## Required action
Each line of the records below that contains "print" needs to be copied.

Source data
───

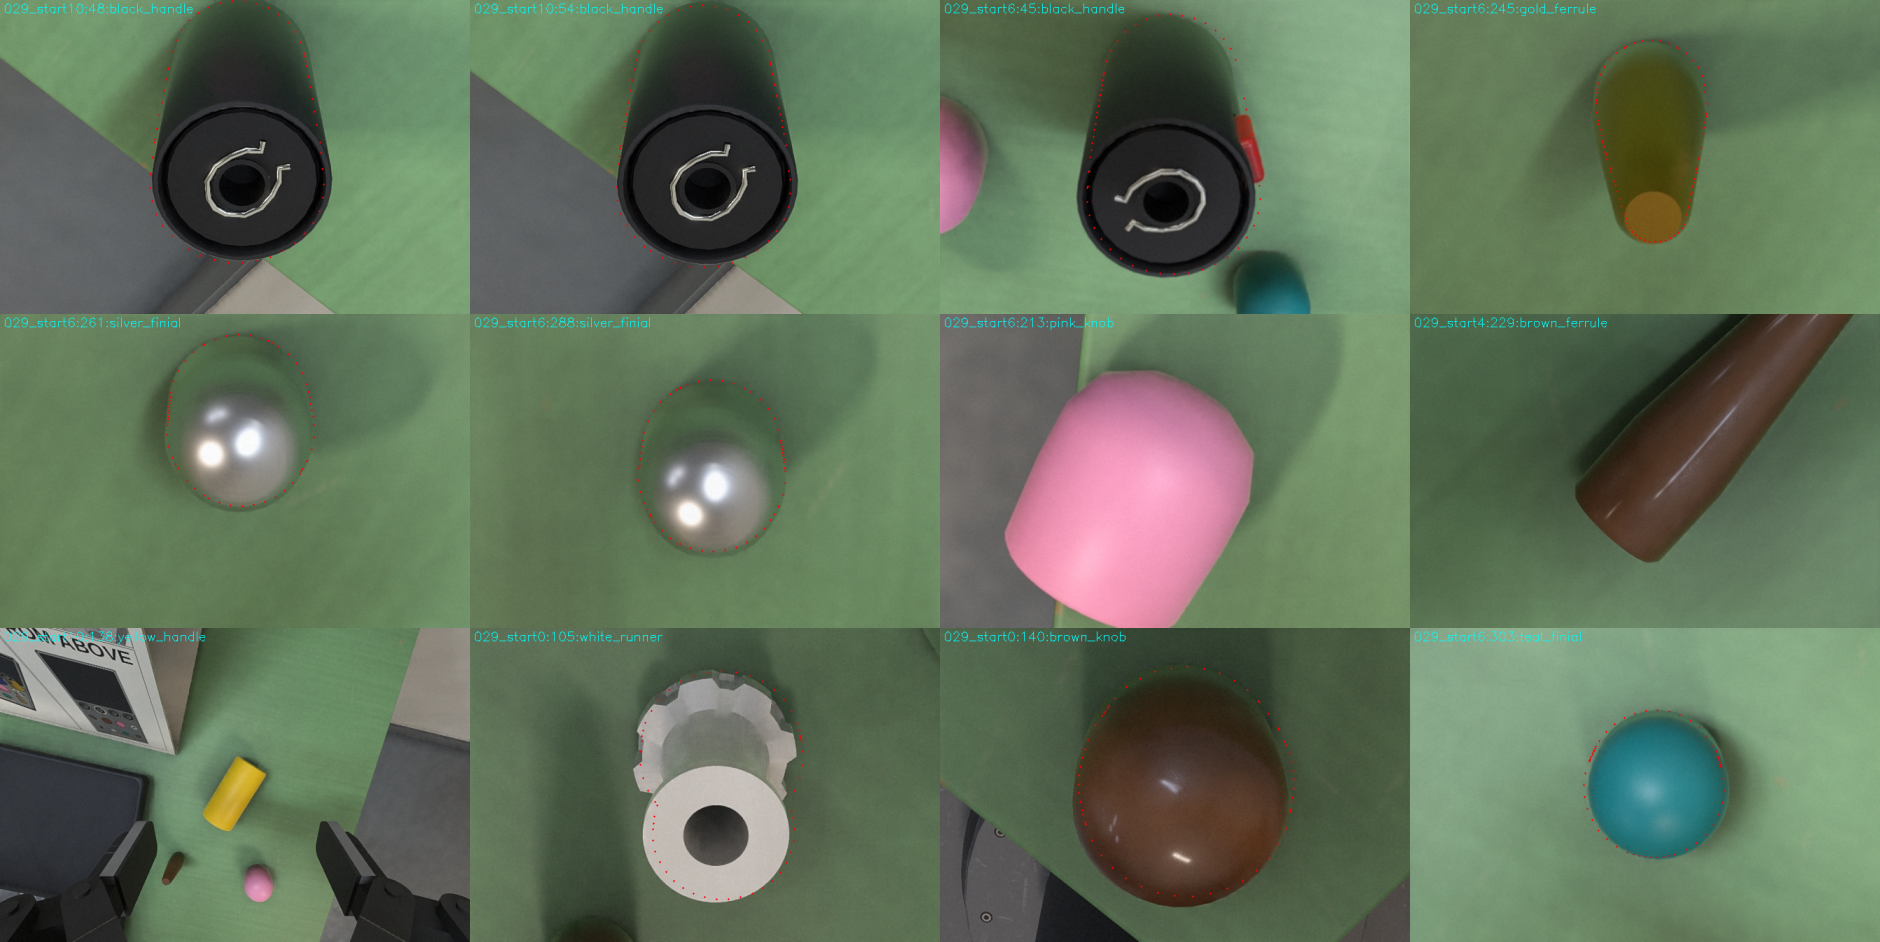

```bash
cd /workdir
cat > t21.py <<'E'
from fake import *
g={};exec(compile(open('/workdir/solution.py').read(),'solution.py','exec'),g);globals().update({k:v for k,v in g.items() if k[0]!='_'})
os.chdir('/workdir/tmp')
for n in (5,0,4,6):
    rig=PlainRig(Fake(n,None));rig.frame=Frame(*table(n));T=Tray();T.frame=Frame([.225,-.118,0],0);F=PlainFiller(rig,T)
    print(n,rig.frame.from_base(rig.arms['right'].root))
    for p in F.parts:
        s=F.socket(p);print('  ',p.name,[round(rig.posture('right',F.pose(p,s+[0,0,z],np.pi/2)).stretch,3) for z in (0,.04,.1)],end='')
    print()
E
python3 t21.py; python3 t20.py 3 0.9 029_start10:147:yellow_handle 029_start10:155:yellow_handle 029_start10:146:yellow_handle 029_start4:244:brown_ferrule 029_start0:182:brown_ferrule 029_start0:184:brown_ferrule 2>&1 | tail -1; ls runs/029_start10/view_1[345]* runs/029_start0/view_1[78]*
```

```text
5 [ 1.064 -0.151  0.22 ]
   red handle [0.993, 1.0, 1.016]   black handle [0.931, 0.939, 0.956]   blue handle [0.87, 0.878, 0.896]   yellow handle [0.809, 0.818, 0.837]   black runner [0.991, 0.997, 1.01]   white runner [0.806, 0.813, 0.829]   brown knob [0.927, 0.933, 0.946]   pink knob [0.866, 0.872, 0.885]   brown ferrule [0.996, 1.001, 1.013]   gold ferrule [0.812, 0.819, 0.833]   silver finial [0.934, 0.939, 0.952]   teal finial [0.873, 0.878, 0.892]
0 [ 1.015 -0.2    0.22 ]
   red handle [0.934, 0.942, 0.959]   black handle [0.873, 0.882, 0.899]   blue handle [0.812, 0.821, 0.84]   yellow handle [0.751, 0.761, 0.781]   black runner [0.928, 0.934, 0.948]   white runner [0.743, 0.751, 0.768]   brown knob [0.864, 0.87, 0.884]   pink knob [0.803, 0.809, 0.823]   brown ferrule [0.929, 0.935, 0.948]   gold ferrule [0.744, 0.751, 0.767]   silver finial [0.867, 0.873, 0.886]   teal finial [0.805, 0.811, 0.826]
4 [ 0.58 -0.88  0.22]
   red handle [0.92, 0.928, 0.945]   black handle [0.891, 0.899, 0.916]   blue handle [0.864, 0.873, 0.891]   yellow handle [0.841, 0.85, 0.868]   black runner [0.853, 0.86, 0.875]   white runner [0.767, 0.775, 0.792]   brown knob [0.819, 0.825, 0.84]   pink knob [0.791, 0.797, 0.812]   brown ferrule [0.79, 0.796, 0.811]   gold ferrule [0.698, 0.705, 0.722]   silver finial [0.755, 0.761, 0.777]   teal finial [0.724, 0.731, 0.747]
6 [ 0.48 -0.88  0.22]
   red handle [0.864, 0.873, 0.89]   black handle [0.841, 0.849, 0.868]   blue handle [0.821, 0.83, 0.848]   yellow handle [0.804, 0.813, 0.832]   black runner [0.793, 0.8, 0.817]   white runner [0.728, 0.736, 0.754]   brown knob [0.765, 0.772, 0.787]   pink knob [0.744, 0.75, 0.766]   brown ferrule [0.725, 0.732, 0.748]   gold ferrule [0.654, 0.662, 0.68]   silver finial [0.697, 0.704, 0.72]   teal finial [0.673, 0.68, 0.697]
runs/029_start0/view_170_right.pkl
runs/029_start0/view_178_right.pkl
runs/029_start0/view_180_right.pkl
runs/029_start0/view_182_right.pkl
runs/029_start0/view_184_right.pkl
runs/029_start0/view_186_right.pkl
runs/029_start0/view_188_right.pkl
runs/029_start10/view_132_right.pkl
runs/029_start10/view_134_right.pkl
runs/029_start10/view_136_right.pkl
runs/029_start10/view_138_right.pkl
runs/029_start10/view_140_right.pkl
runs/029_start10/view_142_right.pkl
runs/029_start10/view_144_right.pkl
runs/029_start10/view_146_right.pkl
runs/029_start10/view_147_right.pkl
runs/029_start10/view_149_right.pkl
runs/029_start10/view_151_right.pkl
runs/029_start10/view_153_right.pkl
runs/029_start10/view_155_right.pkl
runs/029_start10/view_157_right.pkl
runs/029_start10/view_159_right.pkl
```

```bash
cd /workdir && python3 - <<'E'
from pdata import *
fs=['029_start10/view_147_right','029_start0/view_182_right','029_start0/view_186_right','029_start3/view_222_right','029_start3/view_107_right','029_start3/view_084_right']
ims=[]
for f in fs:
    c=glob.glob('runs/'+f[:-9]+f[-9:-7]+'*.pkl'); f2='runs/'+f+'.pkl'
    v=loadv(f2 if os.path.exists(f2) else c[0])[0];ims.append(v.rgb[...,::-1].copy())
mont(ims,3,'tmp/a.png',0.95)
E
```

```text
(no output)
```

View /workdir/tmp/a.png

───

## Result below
    print(n,rig.frame.from_base(rig.arms['right'].root))
        s=F.socket(p);print('  ',p.name,[round(rig.posture('right',F.pose(p,s+[0,0,z],np.pi/2)).stretch,3) for z in (0,.04,.1)],end='')
    print()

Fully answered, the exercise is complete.